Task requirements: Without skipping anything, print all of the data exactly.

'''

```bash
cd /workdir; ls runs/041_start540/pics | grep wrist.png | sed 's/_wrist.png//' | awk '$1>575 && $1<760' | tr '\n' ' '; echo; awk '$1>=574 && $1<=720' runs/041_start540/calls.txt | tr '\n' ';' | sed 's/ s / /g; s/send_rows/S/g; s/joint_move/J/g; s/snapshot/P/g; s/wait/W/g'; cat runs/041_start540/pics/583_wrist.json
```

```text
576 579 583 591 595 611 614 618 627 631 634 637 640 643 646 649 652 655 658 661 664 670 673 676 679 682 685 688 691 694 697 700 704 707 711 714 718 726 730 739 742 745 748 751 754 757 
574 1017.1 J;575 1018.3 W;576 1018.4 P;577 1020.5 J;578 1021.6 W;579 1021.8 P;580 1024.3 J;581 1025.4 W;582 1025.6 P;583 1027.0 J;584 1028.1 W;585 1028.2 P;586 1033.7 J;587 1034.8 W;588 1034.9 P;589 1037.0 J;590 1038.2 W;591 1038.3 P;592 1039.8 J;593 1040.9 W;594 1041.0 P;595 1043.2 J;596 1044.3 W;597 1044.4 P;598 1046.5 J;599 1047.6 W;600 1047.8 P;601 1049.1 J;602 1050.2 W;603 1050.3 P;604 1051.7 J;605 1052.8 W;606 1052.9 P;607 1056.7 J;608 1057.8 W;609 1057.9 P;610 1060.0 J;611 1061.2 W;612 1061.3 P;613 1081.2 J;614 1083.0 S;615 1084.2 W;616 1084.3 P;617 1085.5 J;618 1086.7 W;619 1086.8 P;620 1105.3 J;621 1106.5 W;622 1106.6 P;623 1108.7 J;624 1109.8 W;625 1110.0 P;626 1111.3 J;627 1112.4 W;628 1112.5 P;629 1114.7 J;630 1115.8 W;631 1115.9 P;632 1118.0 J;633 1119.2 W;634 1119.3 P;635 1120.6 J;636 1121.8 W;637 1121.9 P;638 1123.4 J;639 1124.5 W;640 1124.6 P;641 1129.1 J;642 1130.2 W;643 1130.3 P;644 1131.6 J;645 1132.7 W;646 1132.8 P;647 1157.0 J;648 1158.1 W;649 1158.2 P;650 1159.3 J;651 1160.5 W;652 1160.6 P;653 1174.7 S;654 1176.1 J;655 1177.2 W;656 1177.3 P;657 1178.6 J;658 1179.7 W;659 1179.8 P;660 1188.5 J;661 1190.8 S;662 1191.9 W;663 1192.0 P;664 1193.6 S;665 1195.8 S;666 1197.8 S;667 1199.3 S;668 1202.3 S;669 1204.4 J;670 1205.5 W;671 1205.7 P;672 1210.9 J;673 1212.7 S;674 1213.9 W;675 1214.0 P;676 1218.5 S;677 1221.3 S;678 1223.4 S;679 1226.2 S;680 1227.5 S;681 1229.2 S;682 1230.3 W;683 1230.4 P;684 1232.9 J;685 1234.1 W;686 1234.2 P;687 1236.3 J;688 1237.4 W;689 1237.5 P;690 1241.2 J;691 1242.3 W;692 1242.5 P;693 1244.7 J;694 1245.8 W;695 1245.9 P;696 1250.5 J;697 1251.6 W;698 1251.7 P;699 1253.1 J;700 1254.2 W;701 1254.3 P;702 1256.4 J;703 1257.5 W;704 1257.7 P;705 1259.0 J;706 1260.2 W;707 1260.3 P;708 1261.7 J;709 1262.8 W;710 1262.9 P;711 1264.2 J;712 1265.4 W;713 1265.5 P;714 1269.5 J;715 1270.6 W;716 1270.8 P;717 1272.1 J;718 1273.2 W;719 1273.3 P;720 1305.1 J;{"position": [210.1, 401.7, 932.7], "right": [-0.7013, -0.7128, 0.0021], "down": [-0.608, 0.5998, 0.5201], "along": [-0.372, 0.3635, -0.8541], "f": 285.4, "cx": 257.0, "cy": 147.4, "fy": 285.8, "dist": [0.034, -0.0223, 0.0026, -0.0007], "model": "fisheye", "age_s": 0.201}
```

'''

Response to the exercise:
```bash
cd /workdir; ls runs/041_start540/pics | grep wrist.png | sed 's/_wrist.png//' | awk '$1>575 && $1<760' | tr '\n' ' '; echo; awk '$1>=574 && $1<=720' runs/041_start540/calls.txt | tr '\n' ';' | sed 's/ s / /g; s/send_rows/S/g; s/joint_move/J/g; s/snapshot/P/g; s/wait/W/g'; cat runs/041_start540/pics/583_wrist.json
```

```text
576 579 583 591 595 611 614 618 627 631 634 637 640 643 646 649 652 655 658 661 664 670 673 676 679 682 685 688 691 694 697 700 704 707 711 714 718 726 730 739 742 745 748 751 754 757 
574 1017.1 J;575 1018.3 W;576 1018.4 P;577 1020.5 J;578 1021.6 W;579 1021.8 P;580 1024.3 J;581 1025.4 W;582 1025.6 P;583 1027.0 J;584 1028.1 W;585 1028.2 P;586 1033.7 J;587 1034.8 W;588 1034.9 P;589 1037.0 J;590 1038.2 W;591 1038.3 P;592 1039.8 J;593 1040.9 W;594 1041.0 P;595 1043.2 J;596 1044.3 W;597 1044.4 P;598 1046.5 J;599 1047.6 W;600 1047.8 P;601 1049.1 J;602 1050.2 W;603 1050.3 P;604 1051.7 J;605 1052.8 W;606 1052.9 P;607 1056.7 J;608 1057.8 W;609 1057.9 P;610 1060.0 J;611 1061.2 W;612 1061.3 P;613 1081.2 J;614 1083.0 S;615 1084.2 W;616 1084.3 P;617 1085.5 J;618 1086.7 W;619 1086.8 P;620 1105.3 J;621 1106.5 W;622 1106.6 P;623 1108.7 J;624 1109.8 W;625 1110.0 P;626 1111.3 J;627 1112.4 W;628 1112.5 P;629 1114.7 J;630 1115.8 W;631 1115.9 P;632 1118.0 J;633 1119.2 W;634 1119.3 P;635 1120.6 J;636 1121.8 W;637 1121.9 P;638 1123.4 J;639 1124.5 W;640 1124.6 P;641 1129.1 J;642 1130.2 W;643 1130.3 P;644 1131.6 J;645 1132.7 W;646 1132.8 P;647 1157.0 J;648 1158.1 W;649 1158.2 P;650 1159.3 J;651 1160.5 W;652 1160.6 P;653 1174.7 S;654 1176.1 J;655 1177.2 W;656 1177.3 P;657 1178.6 J;658 1179.7 W;659 1179.8 P;660 1188.5 J;661 1190.8 S;662 1191.9 W;663 1192.0 P;664 1193.6 S;665 1195.8 S;666 1197.8 S;667 1199.3 S;668 1202.3 S;669 1204.4 J;670 1205.5 W;671 1205.7 P;672 1210.9 J;673 1212.7 S;674 1213.9 W;675 1214.0 P;676 1218.5 S;677 1221.3 S;678 1223.4 S;679 1226.2 S;680 1227.5 S;681 1229.2 S;682 1230.3 W;683 1230.4 P;684 1232.9 J;685 1234.1 W;686 1234.2 P;687 1236.3 J;688 1237.4 W;689 1237.5 P;690 1241.2 J;691 1242.3 W;692 1242.5 P;693 1244.7 J;694 1245.8 W;695 1245.9 P;696 1250.5 J;697 1251.6 W;698 1251.7 P;699 1253.1 J;700 1254.2 W;701 1254.3 P;702 1256.4 J;703 1257.5 W;704 1257.7 P;705 1259.0 J;706 1260.2 W;707 1260.3 P;708 1261.7 J;709 1262.8 W;710 1262.9 P;711 1264.2 J;712 1265.4 W;713 1265.5 P;714 1269.5 J;715 1270.6 W;716 1270.8 P;717 1272.1 J;718 1273.2 W;719 1273.3 P;720 1305.1 J;{"position": [210.1, 401.7, 932.7], "right": [-0.7013, -0.7128, 0.0021], "down": [-0.608, 0.5998, 0.5201], "along": [-0.372, 0.3635, -0.8541], "f": 285.4, "cx": 257.0, "cy": 147.4, "fy": 285.8, "dist": [0.034, -0.0223, 0.0026, -0.0007], "model": "fisheye", "age_s": 0.201}
```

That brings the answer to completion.